Description
This Cheesy Chicken and Rice Casserole is not just a meal; it’s a warm hug on a plate. Perfectly creamy, cheesy, and packed with flavor.
Ingredients
Scale
- 3–4 boneless, skinless chicken breasts (thick-cut)
- 1 ½ cups white rice (uncooked)
- 1 ½ cans cream of mushroom soup
- ¾ cup water
- 2 ½ cups milk
- 2 cups shredded cheddar cheese
- 1 packet onion soup mix
- ⅓ tsp paprika
- 1 tsp parsley
- Salt & black pepper, to taste
- Optional Add-Ins: mushrooms, peas, broccoli, garlic powder, Parmesan cheese, or a crunchy topping of crushed crackers or breadcrumbs.
Instructions
- Preheat oven to 350°F (175°C) and grease a 9×13-inch baking dish.

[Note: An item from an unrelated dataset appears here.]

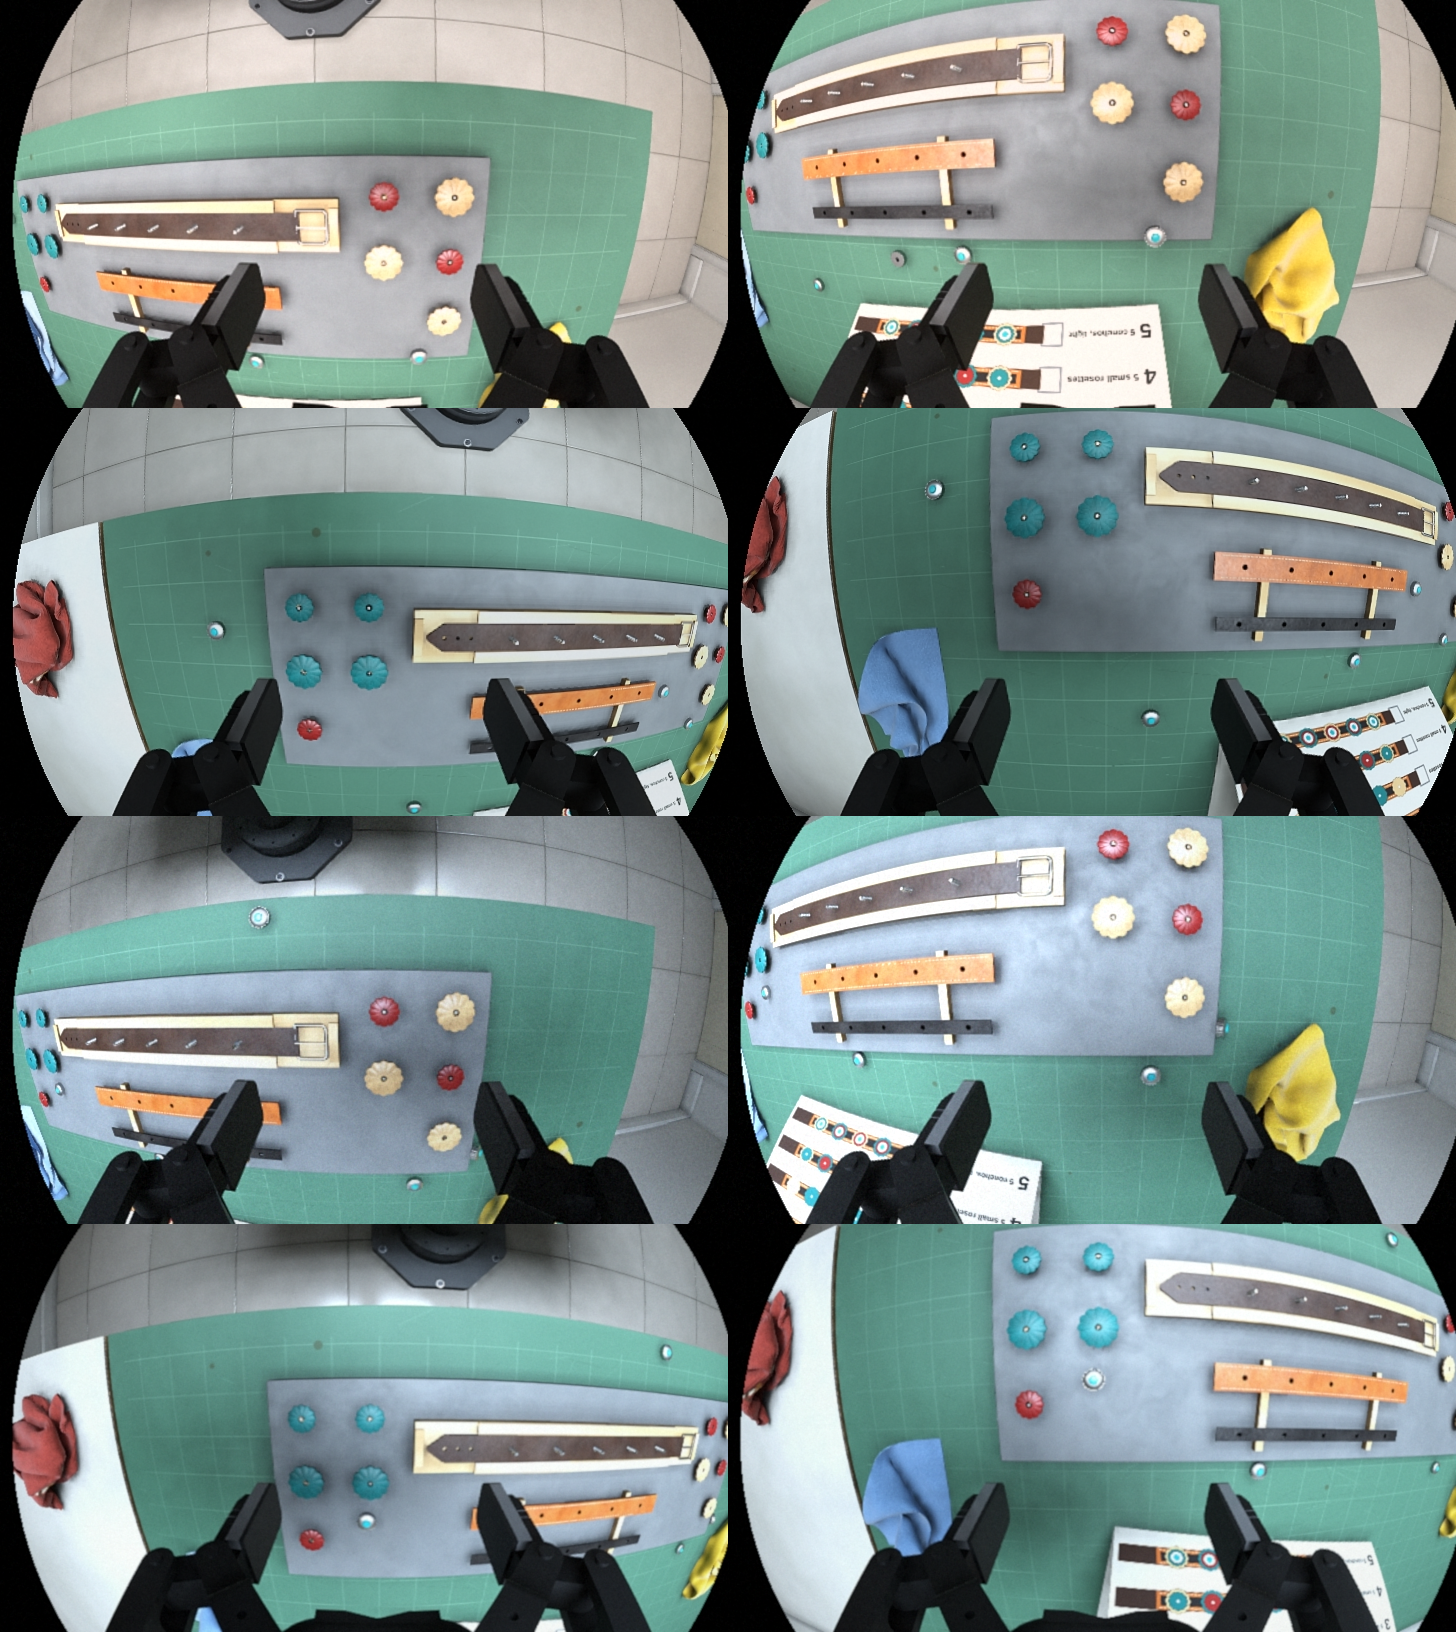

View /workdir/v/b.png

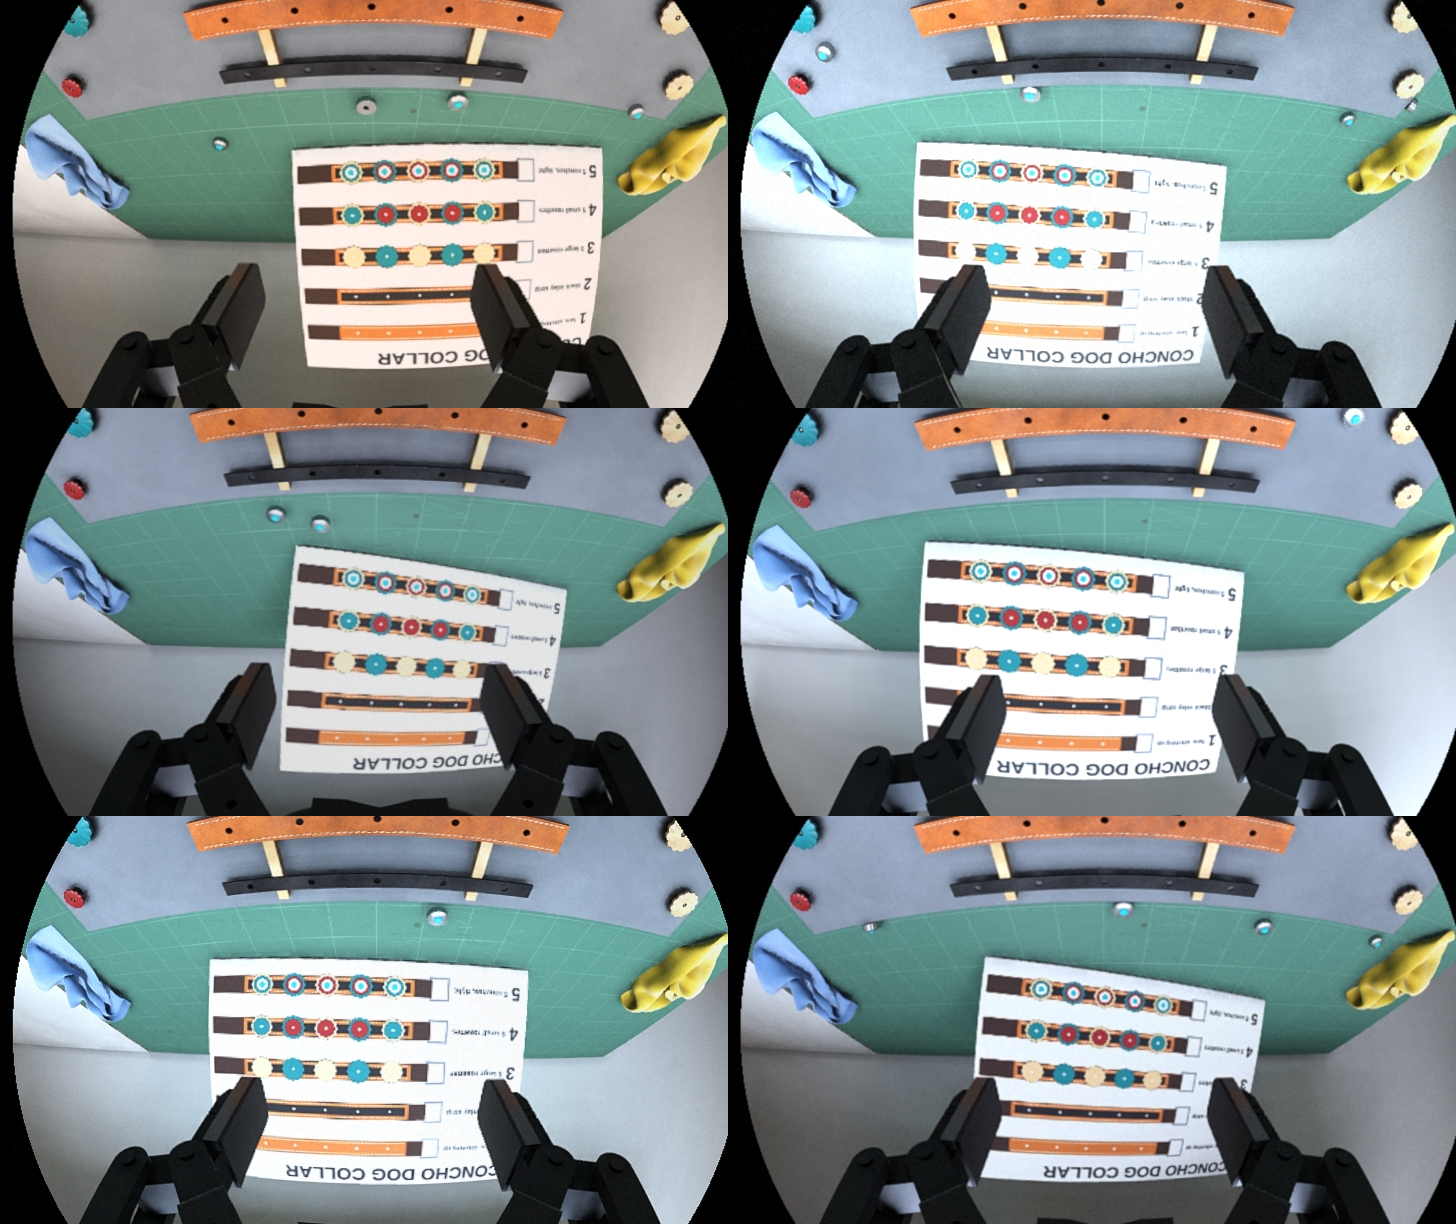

- In a mixing bowl, combine cream of mushroom soup, milk, water, and onion soup mix; whisk until smooth.
- Spread uncooked rice evenly in the bottom of the greased dish, then pour creamy mixture over it.
- Place chicken breasts on top of the rice and season with paprika, salt, and pepper.
- Cover tightly with aluminum foil and bake for 45 minutes.
- Remove foil, sprinkle cheese on top, and bake uncovered for an additional 15 minutes until cheese is melted.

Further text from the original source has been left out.